- January 2017
The Enduring Allure Of Vanlife
Recently we wrote about escapism. We talked about how it takes many forms. How it means different things to different people. How it’s that power we all possess to find freedom, empowerment, simplicity, meaning.
Since we first started hitting the road and seeking out wild swell, one idea has -- for us -- encapsulated our understanding of escapism: vanlife. Right now, we’ve been thinking a lot about it. If you’re anything like us, the world right now feels more complicated than ever. Wherever you stand, sometimes it feels darker, stranger, more confusing. Making sense of it all while amidst the noise, bustle, screens and everything else can be overwhelming, exhausting.
And that’s why vanlife is more important than ever. A dialled van ready at a moment’s notice to head somewhere, anywhere is a kind of solace in a troubled world. Having everything in one place to wander, roam and create home in places removed from the ordinary is a salve on the wounds that modern existence can inflict. To sustain oneself and live simply, to master a tiny pocket of the world, to live with far less than we’ve all become accustomed to. If escapism is our individual capacity to find freedom, the allure of vanlife is one of the finest physical means to exist and live within that mindset for extended periods of time.
What we’re driving doesn’t matter much: Delica, Transporter, Sprinter, Outback, Westfalia, whatever. Set yourself up with one of these or anything else, and your relationship to that adventure wagon is far different than any other automobile. When you buy a van for the purpose of living out of it for sustained amounts of time, you gotta work on it. You have to make it habitable. Comfortable. You have to figure out a system so it works not just as a van, but as a home. You have to want to spend time in it, rest your entire life on 4 wheels. Much like our homes reflect ourselves, so too do our vans. Through the way we pack them, adorn them with small comforts, trinkets from the road, they represent the wild, adventurous, pragmatic, and spontaneous part of ourselves that we tap into when hitting the road and roaming off grid. They become unique, unlike any other vans out there, and somehow removed and totally unlike other things in our lives.
Like escapism, vanlife is a means of taking a step back from everything to make sense of and comprehend it. It’s not about opting out of the world, foregoing responsibilities, ditching your job, or turning your back on the things that matter. Whether it’s for one night or a long weekend, it’s about knowing there is still room in the world to see an impossibly star-filled sky beside a dwindling fire in those midnight moments before we crawl into our sleeping bags. It’s knowing that there will always be a time to wake up to the sound of wild swell and sea-birds. That glorious escape can be found if just for a day or a night.That if you let it, the road will lead you to places you would never have found on a map.

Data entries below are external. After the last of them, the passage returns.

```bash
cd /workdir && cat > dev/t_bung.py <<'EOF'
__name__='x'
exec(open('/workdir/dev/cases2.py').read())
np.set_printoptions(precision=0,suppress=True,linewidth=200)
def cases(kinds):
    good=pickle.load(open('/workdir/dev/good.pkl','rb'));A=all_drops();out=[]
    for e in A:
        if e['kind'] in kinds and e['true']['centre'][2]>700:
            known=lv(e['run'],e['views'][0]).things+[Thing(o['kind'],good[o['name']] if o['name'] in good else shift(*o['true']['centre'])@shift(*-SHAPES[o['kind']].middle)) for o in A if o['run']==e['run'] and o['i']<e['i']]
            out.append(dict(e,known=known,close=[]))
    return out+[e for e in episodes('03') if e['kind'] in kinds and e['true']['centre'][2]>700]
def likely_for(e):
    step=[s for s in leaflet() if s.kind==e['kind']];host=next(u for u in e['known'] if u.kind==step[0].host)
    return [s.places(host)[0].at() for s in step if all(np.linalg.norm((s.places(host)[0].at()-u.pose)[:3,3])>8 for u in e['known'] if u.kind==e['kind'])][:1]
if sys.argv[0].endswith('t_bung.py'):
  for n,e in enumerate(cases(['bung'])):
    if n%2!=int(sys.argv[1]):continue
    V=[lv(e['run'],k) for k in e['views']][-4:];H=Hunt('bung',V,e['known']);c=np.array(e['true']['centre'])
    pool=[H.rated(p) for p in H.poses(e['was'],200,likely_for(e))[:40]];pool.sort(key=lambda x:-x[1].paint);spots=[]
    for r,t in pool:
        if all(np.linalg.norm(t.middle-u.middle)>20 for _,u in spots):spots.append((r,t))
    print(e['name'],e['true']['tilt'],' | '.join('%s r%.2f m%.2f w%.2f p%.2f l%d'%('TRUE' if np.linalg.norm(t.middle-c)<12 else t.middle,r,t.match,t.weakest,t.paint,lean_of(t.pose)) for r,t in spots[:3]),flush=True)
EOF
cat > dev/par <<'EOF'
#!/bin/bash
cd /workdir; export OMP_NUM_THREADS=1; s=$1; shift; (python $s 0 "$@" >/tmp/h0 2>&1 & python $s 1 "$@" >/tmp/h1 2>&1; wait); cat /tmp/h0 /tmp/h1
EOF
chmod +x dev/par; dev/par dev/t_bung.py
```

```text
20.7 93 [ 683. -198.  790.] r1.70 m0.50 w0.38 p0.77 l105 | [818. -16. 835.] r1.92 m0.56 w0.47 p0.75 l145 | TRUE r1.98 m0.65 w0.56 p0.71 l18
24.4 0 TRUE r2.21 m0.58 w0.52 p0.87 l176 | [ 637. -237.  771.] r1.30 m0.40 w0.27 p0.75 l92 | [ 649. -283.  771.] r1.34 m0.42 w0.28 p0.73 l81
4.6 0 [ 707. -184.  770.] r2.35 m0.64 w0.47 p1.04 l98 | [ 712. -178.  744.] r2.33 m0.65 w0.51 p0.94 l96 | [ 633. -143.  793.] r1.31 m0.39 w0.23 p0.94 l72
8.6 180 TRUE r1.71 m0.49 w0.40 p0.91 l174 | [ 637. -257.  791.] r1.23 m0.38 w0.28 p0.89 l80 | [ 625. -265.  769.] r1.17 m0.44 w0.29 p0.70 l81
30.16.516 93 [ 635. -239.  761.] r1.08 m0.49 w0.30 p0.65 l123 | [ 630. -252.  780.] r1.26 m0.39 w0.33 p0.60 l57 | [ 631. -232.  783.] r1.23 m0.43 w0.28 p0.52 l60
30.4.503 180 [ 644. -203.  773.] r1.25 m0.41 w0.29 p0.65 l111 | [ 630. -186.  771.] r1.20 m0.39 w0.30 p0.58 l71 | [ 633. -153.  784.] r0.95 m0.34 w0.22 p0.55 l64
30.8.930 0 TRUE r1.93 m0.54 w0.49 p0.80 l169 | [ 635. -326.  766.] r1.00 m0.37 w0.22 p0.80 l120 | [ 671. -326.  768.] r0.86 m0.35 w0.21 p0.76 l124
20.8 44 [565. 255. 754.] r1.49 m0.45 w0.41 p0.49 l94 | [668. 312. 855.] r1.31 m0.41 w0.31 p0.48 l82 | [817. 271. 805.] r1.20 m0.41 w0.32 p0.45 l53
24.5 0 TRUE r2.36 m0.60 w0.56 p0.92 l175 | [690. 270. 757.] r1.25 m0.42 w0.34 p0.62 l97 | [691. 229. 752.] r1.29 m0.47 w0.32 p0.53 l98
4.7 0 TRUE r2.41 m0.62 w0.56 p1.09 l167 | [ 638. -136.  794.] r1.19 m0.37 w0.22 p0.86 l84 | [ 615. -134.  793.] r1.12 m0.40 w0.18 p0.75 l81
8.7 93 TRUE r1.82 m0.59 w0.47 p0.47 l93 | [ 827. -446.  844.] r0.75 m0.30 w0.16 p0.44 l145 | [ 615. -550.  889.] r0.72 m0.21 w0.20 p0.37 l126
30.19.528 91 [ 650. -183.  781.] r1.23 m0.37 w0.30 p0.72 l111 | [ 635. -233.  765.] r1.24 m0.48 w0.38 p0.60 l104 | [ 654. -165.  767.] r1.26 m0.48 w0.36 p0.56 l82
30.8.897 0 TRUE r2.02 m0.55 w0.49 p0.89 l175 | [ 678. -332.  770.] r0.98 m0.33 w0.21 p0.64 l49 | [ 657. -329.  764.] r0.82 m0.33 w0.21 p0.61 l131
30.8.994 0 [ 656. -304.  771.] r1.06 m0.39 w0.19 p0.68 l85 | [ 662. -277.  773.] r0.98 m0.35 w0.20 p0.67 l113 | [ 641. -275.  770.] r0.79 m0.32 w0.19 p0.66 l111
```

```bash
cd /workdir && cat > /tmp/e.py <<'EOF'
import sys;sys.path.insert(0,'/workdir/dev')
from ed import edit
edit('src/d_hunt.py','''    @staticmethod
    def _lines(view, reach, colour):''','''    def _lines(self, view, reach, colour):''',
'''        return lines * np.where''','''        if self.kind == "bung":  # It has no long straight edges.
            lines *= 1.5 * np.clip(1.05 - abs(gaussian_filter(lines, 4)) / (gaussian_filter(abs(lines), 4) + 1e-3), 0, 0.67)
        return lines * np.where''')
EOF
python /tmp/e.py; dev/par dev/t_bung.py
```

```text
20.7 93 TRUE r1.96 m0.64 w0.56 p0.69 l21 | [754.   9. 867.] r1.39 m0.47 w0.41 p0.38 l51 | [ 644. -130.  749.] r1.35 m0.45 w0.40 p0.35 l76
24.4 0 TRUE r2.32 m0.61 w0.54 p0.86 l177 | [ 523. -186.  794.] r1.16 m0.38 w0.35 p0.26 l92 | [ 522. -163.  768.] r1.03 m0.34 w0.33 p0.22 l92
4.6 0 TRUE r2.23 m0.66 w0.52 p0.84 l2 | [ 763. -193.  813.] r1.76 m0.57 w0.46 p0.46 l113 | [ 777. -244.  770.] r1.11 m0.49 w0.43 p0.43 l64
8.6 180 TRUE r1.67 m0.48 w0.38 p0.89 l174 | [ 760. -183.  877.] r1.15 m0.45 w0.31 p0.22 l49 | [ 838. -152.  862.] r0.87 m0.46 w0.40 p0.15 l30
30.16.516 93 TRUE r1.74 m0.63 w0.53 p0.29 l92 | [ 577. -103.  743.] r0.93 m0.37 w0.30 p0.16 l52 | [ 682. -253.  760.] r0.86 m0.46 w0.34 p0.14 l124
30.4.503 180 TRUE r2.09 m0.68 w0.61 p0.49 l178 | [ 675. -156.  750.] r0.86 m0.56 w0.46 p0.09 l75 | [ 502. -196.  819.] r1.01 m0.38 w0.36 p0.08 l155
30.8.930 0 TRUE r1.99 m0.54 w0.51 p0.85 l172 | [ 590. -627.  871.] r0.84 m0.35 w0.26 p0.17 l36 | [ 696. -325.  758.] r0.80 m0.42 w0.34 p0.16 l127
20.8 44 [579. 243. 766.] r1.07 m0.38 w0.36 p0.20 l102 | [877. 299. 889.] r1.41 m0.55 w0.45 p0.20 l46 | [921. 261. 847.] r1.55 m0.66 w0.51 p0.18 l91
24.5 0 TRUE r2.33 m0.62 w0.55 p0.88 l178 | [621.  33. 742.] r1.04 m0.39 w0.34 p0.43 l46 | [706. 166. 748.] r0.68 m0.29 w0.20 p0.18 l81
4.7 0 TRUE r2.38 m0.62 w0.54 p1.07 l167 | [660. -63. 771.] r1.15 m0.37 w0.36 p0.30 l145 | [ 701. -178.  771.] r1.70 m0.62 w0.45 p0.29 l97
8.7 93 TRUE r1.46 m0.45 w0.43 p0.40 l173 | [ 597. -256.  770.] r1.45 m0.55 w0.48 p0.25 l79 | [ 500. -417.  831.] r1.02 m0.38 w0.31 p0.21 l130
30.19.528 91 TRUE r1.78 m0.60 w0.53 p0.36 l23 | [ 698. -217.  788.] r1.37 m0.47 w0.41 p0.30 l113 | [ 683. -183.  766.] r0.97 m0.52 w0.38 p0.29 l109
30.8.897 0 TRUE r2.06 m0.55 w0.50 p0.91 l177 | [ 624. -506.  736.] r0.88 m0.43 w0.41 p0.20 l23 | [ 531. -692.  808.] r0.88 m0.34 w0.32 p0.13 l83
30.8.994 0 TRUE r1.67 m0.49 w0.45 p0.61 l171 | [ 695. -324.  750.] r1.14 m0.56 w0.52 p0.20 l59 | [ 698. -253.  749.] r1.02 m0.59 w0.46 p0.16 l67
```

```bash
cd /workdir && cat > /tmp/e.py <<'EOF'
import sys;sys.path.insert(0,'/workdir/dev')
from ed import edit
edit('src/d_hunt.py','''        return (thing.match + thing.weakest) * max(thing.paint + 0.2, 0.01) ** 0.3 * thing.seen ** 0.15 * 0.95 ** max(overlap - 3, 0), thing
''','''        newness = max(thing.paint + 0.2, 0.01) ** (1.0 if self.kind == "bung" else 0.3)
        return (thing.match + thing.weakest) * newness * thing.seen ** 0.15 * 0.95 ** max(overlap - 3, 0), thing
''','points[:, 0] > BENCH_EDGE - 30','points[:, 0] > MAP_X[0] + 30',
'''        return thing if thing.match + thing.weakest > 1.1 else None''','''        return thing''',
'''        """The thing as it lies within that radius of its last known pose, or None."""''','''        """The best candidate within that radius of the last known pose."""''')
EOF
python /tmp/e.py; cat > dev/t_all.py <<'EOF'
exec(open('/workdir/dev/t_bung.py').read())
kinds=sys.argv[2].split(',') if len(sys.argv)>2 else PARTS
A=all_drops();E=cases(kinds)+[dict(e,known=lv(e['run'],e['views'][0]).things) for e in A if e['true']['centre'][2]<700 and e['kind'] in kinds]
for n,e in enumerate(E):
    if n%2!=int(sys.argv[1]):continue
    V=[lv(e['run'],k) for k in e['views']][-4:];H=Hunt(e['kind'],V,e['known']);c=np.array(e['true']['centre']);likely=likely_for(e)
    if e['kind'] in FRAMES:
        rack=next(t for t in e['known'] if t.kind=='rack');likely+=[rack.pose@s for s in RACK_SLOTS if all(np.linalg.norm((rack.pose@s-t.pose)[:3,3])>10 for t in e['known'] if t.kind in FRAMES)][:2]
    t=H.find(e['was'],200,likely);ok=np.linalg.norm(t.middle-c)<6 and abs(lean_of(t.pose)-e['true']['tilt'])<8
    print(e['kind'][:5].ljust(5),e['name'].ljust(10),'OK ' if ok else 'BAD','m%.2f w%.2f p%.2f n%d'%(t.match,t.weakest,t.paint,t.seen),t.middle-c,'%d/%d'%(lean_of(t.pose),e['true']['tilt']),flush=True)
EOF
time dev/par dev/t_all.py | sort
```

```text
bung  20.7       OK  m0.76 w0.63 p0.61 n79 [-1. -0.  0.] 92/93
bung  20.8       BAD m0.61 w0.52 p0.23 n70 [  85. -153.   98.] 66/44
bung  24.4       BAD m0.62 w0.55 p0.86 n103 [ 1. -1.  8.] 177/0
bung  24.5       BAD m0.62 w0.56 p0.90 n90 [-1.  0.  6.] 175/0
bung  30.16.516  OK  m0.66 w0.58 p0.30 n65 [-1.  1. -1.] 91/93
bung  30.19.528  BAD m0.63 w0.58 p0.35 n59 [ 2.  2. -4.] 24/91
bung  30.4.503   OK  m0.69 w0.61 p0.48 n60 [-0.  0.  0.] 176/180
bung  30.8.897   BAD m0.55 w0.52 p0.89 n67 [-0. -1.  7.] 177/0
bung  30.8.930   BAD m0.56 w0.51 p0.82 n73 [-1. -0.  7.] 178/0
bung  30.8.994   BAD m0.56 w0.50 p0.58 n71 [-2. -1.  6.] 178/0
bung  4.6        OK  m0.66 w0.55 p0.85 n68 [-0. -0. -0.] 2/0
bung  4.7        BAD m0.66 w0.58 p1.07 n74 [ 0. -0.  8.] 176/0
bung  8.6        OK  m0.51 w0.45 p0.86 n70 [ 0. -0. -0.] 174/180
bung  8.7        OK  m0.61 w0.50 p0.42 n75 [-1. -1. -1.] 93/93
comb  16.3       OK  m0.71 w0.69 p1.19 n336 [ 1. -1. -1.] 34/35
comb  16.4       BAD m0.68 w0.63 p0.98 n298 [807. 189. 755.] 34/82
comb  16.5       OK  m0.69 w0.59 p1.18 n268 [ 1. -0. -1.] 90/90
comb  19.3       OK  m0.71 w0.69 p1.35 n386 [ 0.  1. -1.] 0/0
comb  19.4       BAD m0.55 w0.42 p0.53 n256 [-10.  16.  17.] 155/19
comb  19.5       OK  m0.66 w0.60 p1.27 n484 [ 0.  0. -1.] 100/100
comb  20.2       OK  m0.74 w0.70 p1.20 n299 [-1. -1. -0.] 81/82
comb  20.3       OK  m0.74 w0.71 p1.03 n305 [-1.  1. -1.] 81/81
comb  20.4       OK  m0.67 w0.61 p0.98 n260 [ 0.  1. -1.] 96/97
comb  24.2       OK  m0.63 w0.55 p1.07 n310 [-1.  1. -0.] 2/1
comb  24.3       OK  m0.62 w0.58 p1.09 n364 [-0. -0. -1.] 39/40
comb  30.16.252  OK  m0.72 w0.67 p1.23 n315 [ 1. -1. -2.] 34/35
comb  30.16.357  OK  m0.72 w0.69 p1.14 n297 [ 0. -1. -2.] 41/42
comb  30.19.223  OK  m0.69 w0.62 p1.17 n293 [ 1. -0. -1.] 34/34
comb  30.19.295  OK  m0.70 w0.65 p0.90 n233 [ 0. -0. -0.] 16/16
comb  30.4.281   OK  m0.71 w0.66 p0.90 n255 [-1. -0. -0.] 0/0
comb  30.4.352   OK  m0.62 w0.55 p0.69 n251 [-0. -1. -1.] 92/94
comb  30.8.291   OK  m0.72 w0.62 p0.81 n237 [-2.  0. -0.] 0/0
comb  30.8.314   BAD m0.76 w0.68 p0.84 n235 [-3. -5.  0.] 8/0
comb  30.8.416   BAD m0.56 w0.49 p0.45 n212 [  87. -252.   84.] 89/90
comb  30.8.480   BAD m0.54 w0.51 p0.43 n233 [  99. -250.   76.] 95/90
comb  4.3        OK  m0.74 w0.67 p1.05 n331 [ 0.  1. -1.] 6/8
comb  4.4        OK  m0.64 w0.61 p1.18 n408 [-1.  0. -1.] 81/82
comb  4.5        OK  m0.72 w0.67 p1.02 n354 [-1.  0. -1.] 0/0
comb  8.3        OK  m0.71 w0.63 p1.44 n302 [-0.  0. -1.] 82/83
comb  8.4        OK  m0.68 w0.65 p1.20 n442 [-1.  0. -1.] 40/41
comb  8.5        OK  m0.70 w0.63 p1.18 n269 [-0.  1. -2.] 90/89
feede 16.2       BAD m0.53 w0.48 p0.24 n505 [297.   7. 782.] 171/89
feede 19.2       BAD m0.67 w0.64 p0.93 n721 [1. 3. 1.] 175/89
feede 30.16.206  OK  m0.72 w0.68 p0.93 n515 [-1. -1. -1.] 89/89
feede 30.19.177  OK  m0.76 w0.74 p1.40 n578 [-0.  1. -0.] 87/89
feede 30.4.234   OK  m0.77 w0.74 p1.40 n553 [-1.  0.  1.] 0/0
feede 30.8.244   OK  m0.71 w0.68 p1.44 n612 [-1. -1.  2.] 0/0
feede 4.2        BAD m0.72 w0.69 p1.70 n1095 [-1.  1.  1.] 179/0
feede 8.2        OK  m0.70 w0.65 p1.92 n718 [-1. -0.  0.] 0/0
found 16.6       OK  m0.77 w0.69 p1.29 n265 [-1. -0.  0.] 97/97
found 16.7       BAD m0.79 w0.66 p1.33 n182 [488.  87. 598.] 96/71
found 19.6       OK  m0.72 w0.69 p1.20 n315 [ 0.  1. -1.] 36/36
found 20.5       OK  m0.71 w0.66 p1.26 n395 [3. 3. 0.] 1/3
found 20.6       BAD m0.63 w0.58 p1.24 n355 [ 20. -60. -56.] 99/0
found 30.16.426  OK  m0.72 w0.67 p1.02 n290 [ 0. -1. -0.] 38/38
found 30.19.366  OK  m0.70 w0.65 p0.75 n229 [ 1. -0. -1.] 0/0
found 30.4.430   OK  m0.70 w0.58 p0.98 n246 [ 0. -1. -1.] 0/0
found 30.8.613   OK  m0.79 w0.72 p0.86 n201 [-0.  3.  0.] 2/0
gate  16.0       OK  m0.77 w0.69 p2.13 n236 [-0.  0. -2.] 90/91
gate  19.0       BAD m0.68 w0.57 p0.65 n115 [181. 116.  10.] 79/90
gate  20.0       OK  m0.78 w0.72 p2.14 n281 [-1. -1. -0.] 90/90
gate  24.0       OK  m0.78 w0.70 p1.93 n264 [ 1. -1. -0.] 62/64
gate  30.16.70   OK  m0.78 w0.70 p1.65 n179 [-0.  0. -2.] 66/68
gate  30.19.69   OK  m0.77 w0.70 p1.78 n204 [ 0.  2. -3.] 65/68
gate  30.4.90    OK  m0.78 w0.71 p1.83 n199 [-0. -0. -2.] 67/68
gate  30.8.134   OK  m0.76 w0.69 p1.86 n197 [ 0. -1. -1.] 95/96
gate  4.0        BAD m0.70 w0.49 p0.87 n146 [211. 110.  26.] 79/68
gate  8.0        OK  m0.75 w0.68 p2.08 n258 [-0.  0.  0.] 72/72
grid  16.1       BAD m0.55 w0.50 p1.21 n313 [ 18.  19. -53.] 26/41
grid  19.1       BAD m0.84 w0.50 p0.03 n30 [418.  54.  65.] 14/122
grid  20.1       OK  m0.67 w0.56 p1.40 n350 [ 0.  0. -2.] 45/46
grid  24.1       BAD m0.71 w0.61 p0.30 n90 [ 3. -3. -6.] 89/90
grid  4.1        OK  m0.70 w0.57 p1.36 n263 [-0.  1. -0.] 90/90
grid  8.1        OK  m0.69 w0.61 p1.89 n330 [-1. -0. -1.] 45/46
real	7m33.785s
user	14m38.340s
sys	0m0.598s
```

So, as a surf adventure and outdoor lifestyle brand, you’re probably wondering what we’ve been up to in relation to this whole vanlife thing. Well, recently we picked up an old van from a friend of ours: an old Iveco Daily Van. With a bed in the back, it’s just big enough for two Passengers and our pooch Ralph the whippet. Tieing this beaut together is a fully-functional kitchen and a flat roof area for catching sunsets and meteor showers. To say we’re stoked is a bit of an understatement.
Okay, it’s a bit on the rough side. It needs a bit of love. It’s a bit tatty. But we love it. We decided to name it after our favourite tree: Douglas Fir. Rough around the edges, sure, but ol’ Douglas has a few adventures and stories left to tell, and we can’t wait to get them started.
After a few Sunday afternoons of tinkering and getting it dialled, we’ll adorn it with the things we love and cherish to make it feel like home. And soon enough, come some pre-dawn Saturday morning, we’ll scrape frost off the windshield, fire it up, steaming coffee in hand, and hit the road for as long as we can with our camp gear, adventure essentials and our four-legged pal. Douglas Fir, we’re looking forward to it.